This batch file processing framework is very efficient for periodic data acquisition into a data warehouse. The overhead of starting up a batch job is easily outweighed by the superior efficiency of sequential file processing with large volumes of data. However, in a real-time data warehousing implementation, it is no longer acceptable to accumulate the large volumes of data necessary to make file processing an efficient method of data acquisition. It is clearly unacceptable to wait until the end of the day (or week) to load data into a real-time data warehouse with extreme service levels for data freshness. Since real-time data warehousing means frequent acquisition of data into the warehouse, there will not be sufficient volume accumulated in any given load cycle to merit batch data processing implementations. If the number of rows being loaded into a data warehouse is less than the number of blocks in the target table, it is typically more efficient to use continuous data acquisition with SQL inserts than bulk data loading (it also depends on the number of indices on the table and will vary by RDBMS product).

Real-time data warehousing has two very important implications for the ETL infrastructure: (1) data delivery needs to be more explicitly supported from the operational source systems, and (2) data transformation implementations must evolve from a file processing orientation to a stream processing orientation. Legacy ETL infrastructures are primarily non-intrusive. Very little involvement from the source systems is required because the ETL processes extract from file structures using back-door processes without requiring changes to legacy applications. However, to facilitate real-time data warehousing, the operational bookkeeping applications must be enhanced to explicitly publish data to EAI message bus structures. This will require changes to the legacy applications to interface with the EAI infrastructure within the enterprise.

Real-time data warehousing requires continuous delivery of data from the bookkeeping systems into the data warehouse repository. Old style batch data processing is not appropriate in the new world of real-time data warehousing. Batch file processing typically revolves around relatively infrequent (e.g., once per day or even less often) data acquisition. In the real-time enterprise the data spigot is always turned on. The implication is that ETL infrastructure must be stream oriented rather than file oriented. The leading ETL vendors have already begun to enhance their product offerings with adapters to allow stream processing as an additional option beyond file processing. These adapters typically interface with reliable queuing systems or publish/subscribe mechanisms within the EAI infrastructure for the enterprise.

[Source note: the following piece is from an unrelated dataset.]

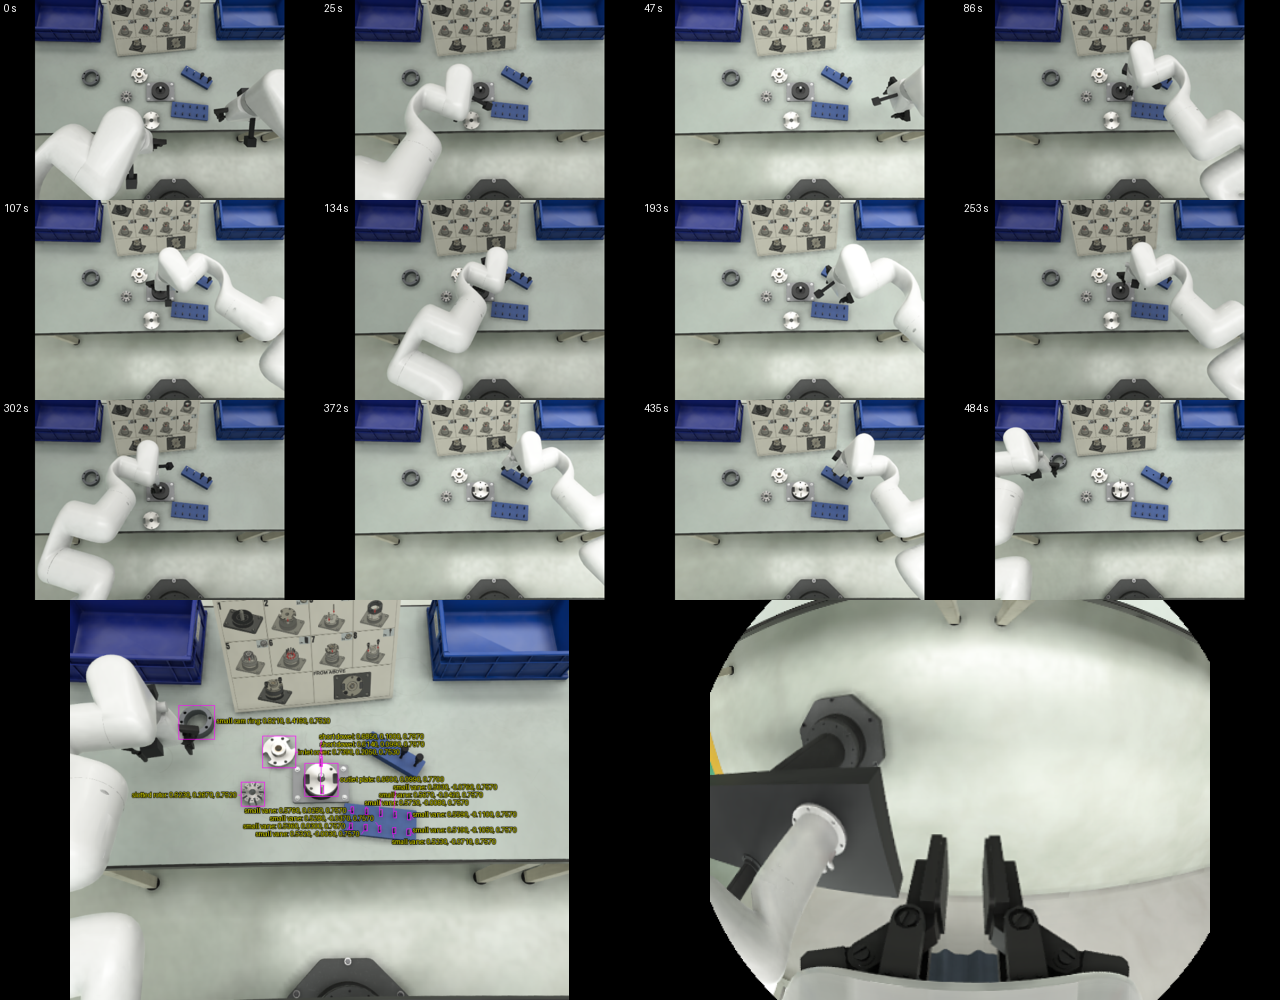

Capacity planning for the data warehouse will need to be re-visited when the transition from batch to continuous data acquisition takes place. There will no longer be a shrinking batch window at night or on weekends to contend with after converting to real-time data acquisition. However, incremental workload throughout the day (and night) must be accounted for in the capacity plan to allow for simultaneous query execution and data acquisition within the real-time data warehouse. Moreover, the per-record resource requirements for data acquisition will be higher than in the batch processing world. The capacity plan must account for peak workload conditions when considering the resources necessary for implementation—do not fall into the trap of using average workload requirements.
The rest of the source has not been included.